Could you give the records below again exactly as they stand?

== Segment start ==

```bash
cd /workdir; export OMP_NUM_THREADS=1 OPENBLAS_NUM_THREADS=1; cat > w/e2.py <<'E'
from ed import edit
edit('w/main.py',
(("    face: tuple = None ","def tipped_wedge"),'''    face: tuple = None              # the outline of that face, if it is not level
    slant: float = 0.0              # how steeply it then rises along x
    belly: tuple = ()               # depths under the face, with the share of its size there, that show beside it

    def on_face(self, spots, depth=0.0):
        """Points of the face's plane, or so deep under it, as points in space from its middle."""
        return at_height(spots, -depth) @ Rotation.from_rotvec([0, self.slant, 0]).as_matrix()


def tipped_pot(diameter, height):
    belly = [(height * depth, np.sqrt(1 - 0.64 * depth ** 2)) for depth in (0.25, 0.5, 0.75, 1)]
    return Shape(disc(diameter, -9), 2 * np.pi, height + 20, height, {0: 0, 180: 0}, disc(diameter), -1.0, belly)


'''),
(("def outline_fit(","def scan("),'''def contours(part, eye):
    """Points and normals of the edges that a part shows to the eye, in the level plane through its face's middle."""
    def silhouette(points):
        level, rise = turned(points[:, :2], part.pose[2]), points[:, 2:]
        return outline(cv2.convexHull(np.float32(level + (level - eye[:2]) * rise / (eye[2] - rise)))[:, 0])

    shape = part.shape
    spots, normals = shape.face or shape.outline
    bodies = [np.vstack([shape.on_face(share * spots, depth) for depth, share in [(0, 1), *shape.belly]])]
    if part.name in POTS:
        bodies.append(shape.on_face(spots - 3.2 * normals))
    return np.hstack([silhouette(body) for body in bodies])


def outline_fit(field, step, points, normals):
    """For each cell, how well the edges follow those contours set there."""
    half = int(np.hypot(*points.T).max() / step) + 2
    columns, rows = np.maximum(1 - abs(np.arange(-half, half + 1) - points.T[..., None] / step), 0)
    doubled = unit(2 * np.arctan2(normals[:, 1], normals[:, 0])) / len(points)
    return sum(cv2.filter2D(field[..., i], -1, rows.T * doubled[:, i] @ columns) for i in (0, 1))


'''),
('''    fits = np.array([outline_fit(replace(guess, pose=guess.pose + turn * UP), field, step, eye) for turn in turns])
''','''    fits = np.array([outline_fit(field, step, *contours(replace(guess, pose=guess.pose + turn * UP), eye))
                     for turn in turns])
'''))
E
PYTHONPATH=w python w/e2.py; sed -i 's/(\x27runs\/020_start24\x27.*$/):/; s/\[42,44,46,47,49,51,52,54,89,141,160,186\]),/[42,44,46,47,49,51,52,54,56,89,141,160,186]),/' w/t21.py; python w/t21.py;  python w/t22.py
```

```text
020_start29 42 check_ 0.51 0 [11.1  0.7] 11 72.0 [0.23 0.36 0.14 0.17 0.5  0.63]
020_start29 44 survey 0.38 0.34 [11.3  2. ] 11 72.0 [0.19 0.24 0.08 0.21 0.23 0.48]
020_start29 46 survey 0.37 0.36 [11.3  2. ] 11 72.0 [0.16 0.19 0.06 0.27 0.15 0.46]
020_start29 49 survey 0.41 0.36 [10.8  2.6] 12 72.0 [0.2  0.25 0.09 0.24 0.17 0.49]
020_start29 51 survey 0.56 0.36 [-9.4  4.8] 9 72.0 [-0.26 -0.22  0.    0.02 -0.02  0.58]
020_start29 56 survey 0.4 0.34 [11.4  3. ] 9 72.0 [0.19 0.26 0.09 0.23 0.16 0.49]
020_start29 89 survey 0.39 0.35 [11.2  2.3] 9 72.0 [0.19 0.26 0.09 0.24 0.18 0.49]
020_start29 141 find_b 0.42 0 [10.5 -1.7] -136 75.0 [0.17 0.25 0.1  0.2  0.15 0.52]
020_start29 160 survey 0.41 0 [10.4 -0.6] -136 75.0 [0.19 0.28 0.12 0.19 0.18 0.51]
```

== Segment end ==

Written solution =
```bash
cd /workdir; export OMP_NUM_THREADS=1 OPENBLAS_NUM_THREADS=1; cat > w/e2.py <<'E'
from ed import edit
edit('w/main.py',
(("    face: tuple = None ","def tipped_wedge"),'''    face: tuple = None              # the outline of that face, if it is not level
    slant: float = 0.0              # how steeply it then rises along x
    belly: tuple = ()               # depths under the face, with the share of its size there, that show beside it

    def on_face(self, spots, depth=0.0):
        """Points of the face's plane, or so deep under it, as points in space from its middle."""
        return at_height(spots, -depth) @ Rotation.from_rotvec([0, self.slant, 0]).as_matrix()


def tipped_pot(diameter, height):
    belly = [(height * depth, np.sqrt(1 - 0.64 * depth ** 2)) for depth in (0.25, 0.5, 0.75, 1)]
    return Shape(disc(diameter, -9), 2 * np.pi, height + 20, height, {0: 0, 180: 0}, disc(diameter), -1.0, belly)


'''),
(("def outline_fit(","def scan("),'''def contours(part, eye):
    """Points and normals of the edges that a part shows to the eye, in the level plane through its face's middle."""
    def silhouette(points):
        level, rise = turned(points[:, :2], part.pose[2]), points[:, 2:]
        return outline(cv2.convexHull(np.float32(level + (level - eye[:2]) * rise / (eye[2] - rise)))[:, 0])

    shape = part.shape
    spots, normals = shape.face or shape.outline
    bodies = [np.vstack([shape.on_face(share * spots, depth) for depth, share in [(0, 1), *shape.belly]])]
    if part.name in POTS:
        bodies.append(shape.on_face(spots - 3.2 * normals))
    return np.hstack([silhouette(body) for body in bodies])


def outline_fit(field, step, points, normals):
    """For each cell, how well the edges follow those contours set there."""
    half = int(np.hypot(*points.T).max() / step) + 2
    columns, rows = np.maximum(1 - abs(np.arange(-half, half + 1) - points.T[..., None] / step), 0)
    doubled = unit(2 * np.arctan2(normals[:, 1], normals[:, 0])) / len(points)
    return sum(cv2.filter2D(field[..., i], -1, rows.T * doubled[:, i] @ columns) for i in (0, 1))


'''),
('''    fits = np.array([outline_fit(replace(guess, pose=guess.pose + turn * UP), field, step, eye) for turn in turns])
''','''    fits = np.array([outline_fit(field, step, *contours(replace(guess, pose=guess.pose + turn * UP), eye))
                     for turn in turns])
'''))
E
PYTHONPATH=w python w/e2.py; sed -i 's/(\x27runs\/020_start24\x27.*$/):/; s/\[42,44,46,47,49,51,52,54,89,141,160,186\]),/[42,44,46,47,49,51,52,54,56,89,141,160,186]),/' w/t21.py; python w/t21.py;  python w/t22.py
```

```text
020_start29 42 check_ 0.51 0 [11.1  0.7] 11 72.0 [0.23 0.36 0.14 0.17 0.5  0.63]
020_start29 44 survey 0.38 0.34 [11.3  2. ] 11 72.0 [0.19 0.24 0.08 0.21 0.23 0.48]
020_start29 46 survey 0.37 0.36 [11.3  2. ] 11 72.0 [0.16 0.19 0.06 0.27 0.15 0.46]
020_start29 49 survey 0.41 0.36 [10.8  2.6] 12 72.0 [0.2  0.25 0.09 0.24 0.17 0.49]
020_start29 51 survey 0.56 0.36 [-9.4  4.8] 9 72.0 [-0.26 -0.22  0.    0.02 -0.02  0.58]
020_start29 56 survey 0.4 0.34 [11.4  3. ] 9 72.0 [0.19 0.26 0.09 0.23 0.16 0.49]
020_start29 89 survey 0.39 0.35 [11.2  2.3] 9 72.0 [0.19 0.26 0.09 0.24 0.18 0.49]
020_start29 141 find_b 0.42 0 [10.5 -1.7] -136 75.0 [0.17 0.25 0.1  0.2  0.15 0.52]
020_start29 160 survey 0.41 0 [10.4 -0.6] -136 75.0 [0.19 0.28 0.12 0.19 0.18 0.51]
```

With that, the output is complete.